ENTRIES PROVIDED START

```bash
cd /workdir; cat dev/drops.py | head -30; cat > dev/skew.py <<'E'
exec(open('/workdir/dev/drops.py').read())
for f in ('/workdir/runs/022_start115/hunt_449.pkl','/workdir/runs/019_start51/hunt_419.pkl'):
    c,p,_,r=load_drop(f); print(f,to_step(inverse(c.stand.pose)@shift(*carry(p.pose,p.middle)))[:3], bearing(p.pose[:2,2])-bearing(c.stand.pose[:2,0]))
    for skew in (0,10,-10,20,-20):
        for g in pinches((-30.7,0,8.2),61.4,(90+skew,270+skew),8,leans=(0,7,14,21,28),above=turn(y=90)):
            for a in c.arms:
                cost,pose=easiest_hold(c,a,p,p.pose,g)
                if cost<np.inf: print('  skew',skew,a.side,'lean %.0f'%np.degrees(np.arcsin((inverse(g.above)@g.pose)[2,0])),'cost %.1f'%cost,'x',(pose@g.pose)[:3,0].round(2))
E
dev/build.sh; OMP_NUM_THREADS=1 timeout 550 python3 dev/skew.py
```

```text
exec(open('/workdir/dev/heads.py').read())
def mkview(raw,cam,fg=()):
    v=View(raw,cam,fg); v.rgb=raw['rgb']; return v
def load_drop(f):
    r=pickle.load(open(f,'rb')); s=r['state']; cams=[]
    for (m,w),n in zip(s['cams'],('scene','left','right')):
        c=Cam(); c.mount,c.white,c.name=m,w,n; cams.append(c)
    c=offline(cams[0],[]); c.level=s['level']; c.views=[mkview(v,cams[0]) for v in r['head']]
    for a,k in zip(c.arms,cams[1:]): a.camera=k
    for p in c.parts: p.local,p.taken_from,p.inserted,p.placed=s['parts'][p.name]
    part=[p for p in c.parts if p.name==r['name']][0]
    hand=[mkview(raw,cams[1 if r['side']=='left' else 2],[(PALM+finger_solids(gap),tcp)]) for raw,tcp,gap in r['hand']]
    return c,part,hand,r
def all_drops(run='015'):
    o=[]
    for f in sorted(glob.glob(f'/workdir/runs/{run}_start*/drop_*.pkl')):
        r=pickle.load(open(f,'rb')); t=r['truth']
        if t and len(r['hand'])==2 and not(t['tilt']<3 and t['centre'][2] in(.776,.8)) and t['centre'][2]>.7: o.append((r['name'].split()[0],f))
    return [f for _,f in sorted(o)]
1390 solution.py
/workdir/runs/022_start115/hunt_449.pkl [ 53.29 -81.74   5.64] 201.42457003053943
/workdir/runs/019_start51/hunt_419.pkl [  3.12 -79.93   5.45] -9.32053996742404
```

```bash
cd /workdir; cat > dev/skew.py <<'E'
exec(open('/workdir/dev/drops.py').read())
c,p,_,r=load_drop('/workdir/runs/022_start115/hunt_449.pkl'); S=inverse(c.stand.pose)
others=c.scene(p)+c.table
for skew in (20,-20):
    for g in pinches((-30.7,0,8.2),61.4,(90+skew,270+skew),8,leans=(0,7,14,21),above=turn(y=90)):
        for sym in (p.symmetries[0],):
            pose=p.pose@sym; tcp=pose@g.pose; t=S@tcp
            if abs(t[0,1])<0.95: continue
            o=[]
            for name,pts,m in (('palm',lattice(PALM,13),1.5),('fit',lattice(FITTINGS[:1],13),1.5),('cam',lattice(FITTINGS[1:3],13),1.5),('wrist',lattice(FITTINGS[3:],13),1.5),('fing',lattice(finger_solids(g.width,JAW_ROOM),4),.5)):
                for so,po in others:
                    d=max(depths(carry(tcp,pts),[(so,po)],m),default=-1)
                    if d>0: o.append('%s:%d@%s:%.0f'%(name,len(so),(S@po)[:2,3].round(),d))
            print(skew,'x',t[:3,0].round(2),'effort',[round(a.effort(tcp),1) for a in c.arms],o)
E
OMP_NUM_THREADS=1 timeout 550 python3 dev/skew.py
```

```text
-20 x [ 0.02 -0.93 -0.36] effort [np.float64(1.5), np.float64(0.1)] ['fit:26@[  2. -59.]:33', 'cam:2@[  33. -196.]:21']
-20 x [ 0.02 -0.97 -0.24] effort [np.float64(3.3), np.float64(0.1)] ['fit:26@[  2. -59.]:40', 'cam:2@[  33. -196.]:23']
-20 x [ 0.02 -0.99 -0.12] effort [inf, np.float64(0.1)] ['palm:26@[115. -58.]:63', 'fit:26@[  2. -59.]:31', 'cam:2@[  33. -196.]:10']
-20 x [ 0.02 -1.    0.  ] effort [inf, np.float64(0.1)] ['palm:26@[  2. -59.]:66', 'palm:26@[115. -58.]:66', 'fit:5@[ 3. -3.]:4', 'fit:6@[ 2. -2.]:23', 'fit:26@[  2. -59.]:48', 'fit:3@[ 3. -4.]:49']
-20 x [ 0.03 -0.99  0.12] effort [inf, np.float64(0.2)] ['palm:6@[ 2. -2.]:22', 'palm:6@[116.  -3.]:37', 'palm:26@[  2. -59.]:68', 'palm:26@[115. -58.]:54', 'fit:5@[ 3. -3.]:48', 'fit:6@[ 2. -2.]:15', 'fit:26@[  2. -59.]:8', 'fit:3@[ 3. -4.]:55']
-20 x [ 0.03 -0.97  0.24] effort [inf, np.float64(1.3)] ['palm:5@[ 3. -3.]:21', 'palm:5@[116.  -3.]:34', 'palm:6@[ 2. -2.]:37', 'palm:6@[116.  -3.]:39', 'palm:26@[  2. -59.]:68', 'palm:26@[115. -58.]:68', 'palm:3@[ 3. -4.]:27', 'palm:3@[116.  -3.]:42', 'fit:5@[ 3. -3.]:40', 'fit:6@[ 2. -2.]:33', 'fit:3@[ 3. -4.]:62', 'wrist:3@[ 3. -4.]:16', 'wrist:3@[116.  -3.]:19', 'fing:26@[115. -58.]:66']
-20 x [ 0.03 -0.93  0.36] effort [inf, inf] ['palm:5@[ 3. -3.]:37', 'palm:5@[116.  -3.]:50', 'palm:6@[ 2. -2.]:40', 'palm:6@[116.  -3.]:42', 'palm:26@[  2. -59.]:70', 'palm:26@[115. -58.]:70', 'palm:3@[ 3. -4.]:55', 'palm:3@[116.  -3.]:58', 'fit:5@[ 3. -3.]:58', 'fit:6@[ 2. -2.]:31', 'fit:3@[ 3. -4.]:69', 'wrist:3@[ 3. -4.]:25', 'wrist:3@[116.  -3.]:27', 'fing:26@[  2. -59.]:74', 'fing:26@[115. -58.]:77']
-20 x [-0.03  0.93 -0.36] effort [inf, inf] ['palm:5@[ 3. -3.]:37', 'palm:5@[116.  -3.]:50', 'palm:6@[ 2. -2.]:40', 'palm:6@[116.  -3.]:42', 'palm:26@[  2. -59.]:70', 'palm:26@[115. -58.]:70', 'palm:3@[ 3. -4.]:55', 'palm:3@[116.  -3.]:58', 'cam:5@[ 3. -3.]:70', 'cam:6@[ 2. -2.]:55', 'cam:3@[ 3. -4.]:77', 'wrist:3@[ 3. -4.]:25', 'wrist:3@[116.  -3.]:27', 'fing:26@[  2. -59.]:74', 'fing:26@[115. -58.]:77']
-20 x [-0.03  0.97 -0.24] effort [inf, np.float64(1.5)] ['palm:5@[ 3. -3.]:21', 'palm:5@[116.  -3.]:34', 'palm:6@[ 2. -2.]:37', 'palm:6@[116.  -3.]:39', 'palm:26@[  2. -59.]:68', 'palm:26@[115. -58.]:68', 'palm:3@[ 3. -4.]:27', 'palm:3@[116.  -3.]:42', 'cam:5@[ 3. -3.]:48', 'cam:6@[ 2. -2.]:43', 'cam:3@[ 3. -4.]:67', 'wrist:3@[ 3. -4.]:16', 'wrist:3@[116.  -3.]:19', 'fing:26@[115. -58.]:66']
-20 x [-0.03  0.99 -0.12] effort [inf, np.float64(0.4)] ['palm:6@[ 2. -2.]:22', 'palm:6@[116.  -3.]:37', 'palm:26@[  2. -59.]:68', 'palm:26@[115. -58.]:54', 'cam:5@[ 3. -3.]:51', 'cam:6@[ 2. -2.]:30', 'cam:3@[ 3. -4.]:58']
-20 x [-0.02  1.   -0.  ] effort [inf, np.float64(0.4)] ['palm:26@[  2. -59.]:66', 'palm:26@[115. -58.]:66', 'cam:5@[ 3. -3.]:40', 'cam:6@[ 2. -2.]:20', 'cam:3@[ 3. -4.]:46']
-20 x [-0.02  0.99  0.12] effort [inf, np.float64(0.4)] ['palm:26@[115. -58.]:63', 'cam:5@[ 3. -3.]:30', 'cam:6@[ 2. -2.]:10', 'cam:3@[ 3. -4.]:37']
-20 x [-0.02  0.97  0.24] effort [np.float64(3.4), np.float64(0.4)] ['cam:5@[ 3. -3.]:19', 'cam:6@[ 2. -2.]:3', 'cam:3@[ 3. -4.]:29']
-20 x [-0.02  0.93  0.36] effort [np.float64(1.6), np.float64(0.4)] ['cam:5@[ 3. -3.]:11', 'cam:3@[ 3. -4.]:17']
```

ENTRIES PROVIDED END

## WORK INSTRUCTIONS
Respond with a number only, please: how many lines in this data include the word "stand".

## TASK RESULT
2